The siege ended in a pitched battle. The casualties incurred by Abdallah's forces were heavy, and Qalidurut did not sue for peace. In the end, Abdallah called off the siege in exchange for negotiating a pact (baqt). According to the 9th-century Egyptian historian Ibn 'Abd al-Hakam this was because "he was unable to defeat them". The 10th-century Shiite historian Ahmad al-Kufi, who had no sympathy for the forces of the caliph, had an even stronger opinion: "The Muslims had never [before] suffered a loss like the one they had in Nubia." An Arab poet describing the battle wrote:

"My eyes ne'er saw another fight like Damqula [Dongola],

With rushing horses loaded down with coats of mail."

In the centuries that followed, however, the siege and second battle of Dongola were transformed by Muslim historians into a victory. Qalidurut was said to have come out of the city submissively seeking terms, according to al-Maqrizi. It may be that this version of events stems from the conflation of the events of 652 with late 13th-century conflict between Nubia and the Mamluks.

==Aftermath==

The details of the second battle of Dongola are scarce, but we do know that the forces of the caliphate suffered enough casualties that taking their objective—the city of Dongola—was no longer possible. A negotiated truce known as the Baqt was agreed upon by both sides and lasted for six centuries. It set up trade relations between Muslim Egypt and Christian Nubia. It involved the exchange of wheat, barley, wine, horses and linen from Egypt for 360 slaves per year from Nubia.
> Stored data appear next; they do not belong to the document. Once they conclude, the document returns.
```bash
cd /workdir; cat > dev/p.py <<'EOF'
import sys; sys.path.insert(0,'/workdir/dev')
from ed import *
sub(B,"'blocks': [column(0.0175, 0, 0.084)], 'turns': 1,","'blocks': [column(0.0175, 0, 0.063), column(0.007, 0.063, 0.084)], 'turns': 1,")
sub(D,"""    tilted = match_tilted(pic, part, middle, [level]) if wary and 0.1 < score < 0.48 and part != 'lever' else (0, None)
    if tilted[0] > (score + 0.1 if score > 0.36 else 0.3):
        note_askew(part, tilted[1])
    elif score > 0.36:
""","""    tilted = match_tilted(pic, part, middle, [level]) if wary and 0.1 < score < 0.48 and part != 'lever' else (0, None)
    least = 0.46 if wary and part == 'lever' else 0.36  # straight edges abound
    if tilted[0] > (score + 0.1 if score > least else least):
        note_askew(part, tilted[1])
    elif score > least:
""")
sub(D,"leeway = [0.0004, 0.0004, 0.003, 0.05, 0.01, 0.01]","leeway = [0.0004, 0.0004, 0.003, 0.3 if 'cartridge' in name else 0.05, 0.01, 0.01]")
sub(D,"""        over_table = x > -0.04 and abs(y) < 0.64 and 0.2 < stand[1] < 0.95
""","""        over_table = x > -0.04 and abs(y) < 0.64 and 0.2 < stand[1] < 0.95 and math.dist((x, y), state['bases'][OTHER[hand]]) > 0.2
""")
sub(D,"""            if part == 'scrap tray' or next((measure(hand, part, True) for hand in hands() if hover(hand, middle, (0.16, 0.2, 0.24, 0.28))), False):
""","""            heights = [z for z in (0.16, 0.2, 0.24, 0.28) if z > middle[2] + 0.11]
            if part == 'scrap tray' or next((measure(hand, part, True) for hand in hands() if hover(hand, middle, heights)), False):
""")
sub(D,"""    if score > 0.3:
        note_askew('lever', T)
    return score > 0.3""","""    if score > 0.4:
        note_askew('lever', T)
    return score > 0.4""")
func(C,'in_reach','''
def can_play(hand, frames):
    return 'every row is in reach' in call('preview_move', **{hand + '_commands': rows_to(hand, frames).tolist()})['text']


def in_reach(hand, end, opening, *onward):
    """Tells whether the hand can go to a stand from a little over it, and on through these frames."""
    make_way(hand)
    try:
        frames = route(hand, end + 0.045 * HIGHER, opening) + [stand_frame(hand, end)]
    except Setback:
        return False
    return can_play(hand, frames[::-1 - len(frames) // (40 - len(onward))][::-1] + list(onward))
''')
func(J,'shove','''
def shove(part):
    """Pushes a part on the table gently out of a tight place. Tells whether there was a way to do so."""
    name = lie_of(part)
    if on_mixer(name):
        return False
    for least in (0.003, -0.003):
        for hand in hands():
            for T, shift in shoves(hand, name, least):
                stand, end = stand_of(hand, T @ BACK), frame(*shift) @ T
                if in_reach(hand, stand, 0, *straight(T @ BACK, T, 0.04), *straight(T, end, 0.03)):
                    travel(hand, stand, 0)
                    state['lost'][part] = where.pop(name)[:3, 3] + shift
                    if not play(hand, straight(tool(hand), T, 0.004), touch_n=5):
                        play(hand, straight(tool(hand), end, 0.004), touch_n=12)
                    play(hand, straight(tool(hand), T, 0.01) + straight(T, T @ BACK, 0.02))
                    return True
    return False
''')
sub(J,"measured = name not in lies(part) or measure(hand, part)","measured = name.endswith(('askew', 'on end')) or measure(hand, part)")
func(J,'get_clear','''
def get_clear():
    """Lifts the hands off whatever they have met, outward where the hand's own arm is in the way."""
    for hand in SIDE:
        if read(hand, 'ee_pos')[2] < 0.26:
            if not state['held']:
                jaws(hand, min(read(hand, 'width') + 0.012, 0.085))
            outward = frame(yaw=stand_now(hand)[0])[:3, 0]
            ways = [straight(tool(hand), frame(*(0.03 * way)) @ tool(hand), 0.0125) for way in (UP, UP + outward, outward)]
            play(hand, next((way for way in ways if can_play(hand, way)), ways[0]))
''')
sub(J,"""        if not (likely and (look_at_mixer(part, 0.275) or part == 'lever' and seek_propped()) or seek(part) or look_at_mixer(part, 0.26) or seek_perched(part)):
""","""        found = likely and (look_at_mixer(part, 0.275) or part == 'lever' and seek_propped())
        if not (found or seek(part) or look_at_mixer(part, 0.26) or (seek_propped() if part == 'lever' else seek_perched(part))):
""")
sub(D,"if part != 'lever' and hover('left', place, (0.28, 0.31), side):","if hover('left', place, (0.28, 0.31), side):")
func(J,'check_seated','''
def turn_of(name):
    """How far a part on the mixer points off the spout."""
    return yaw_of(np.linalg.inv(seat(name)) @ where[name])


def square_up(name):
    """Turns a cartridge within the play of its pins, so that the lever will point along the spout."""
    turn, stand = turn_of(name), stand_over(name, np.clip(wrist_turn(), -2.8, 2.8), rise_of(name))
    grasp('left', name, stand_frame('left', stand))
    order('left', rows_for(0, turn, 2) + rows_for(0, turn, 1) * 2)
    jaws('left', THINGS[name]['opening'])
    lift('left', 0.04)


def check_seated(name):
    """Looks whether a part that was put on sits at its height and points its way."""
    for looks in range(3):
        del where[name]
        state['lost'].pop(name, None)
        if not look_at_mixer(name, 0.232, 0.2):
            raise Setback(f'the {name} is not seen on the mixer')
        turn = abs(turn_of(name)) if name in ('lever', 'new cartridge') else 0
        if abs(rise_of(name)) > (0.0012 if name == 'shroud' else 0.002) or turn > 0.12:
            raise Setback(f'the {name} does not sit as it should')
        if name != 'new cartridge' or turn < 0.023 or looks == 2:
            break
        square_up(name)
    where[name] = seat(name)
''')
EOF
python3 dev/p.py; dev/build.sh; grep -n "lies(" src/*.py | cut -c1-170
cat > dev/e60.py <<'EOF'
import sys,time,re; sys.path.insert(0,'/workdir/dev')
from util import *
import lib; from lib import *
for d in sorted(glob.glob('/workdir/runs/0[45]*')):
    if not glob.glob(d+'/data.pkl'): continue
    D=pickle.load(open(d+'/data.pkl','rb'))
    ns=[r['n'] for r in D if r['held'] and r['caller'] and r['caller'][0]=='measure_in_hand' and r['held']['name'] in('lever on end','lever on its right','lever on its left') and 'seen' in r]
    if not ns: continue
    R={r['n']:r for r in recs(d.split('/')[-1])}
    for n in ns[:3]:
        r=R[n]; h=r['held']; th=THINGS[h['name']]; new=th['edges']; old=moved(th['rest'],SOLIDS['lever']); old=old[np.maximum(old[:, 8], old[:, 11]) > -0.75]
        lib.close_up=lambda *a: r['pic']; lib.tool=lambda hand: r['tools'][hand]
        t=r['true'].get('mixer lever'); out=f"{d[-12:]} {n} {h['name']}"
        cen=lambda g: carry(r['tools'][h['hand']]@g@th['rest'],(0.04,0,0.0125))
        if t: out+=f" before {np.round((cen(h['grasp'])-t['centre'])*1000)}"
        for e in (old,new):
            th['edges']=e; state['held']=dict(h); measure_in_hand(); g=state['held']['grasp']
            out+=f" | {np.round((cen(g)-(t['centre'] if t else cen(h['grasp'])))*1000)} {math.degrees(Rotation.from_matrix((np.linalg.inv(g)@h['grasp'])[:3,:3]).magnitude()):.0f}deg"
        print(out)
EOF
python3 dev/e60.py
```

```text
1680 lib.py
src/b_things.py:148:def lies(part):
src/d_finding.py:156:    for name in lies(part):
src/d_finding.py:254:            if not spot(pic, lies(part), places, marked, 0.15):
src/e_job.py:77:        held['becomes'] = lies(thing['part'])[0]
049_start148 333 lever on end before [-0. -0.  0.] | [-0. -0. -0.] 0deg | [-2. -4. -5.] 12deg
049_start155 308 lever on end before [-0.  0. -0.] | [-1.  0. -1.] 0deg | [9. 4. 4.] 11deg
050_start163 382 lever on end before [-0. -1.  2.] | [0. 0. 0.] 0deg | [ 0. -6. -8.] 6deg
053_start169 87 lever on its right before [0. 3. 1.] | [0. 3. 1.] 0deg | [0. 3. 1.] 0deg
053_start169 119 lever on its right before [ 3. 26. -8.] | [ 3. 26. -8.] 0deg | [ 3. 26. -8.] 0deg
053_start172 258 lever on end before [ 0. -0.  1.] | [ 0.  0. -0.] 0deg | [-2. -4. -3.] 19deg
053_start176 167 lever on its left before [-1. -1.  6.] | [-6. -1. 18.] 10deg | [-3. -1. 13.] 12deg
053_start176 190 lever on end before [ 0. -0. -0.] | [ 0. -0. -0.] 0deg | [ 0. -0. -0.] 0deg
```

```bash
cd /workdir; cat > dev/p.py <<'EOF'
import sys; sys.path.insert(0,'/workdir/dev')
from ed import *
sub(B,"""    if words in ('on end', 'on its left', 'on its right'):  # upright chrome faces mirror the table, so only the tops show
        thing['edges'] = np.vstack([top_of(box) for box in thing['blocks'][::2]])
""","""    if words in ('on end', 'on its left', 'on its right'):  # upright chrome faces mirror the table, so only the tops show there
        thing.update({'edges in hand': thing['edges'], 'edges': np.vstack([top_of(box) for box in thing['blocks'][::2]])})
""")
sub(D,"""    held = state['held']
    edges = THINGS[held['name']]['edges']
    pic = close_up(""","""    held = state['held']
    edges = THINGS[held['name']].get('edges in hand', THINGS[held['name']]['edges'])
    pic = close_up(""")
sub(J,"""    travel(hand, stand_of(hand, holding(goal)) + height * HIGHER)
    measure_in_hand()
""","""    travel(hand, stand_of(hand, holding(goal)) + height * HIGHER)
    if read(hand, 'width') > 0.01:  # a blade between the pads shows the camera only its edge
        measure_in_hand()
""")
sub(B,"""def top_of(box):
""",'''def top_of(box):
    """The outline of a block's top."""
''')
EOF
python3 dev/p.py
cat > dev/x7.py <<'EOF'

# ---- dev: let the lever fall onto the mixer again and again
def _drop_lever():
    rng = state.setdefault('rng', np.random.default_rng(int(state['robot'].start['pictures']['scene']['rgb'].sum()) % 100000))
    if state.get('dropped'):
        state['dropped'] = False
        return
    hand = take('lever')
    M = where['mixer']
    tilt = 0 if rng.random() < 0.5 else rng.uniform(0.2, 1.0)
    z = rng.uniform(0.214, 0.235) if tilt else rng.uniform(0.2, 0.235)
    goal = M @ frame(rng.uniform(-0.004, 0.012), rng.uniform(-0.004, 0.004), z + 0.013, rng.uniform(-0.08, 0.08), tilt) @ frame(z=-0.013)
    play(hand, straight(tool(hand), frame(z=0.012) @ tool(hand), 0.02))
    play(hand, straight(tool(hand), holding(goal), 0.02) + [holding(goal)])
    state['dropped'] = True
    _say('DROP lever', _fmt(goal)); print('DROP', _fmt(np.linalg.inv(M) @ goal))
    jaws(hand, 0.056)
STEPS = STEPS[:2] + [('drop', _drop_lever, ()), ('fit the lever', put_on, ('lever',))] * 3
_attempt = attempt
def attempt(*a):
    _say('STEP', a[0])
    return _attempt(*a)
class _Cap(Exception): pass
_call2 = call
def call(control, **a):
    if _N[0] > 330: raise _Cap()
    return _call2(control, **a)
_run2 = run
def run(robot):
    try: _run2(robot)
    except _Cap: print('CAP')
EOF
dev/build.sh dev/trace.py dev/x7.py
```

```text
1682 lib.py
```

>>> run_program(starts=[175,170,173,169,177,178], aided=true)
The Baqt was without precedent in the early history of Islam. Also new to the paradigm of Muslim-Non Muslim Relations was Nubia's status as a land free from conquest. Traditionally, Nubia was made the exception. It was a Christian region where its rulers did business with Muslim rulers on equal terms well until the 12th century when the power of Nubia began to wane. As a result of the battle and the Baqt, Christian Nubia had the space to flourish for the next 600 years.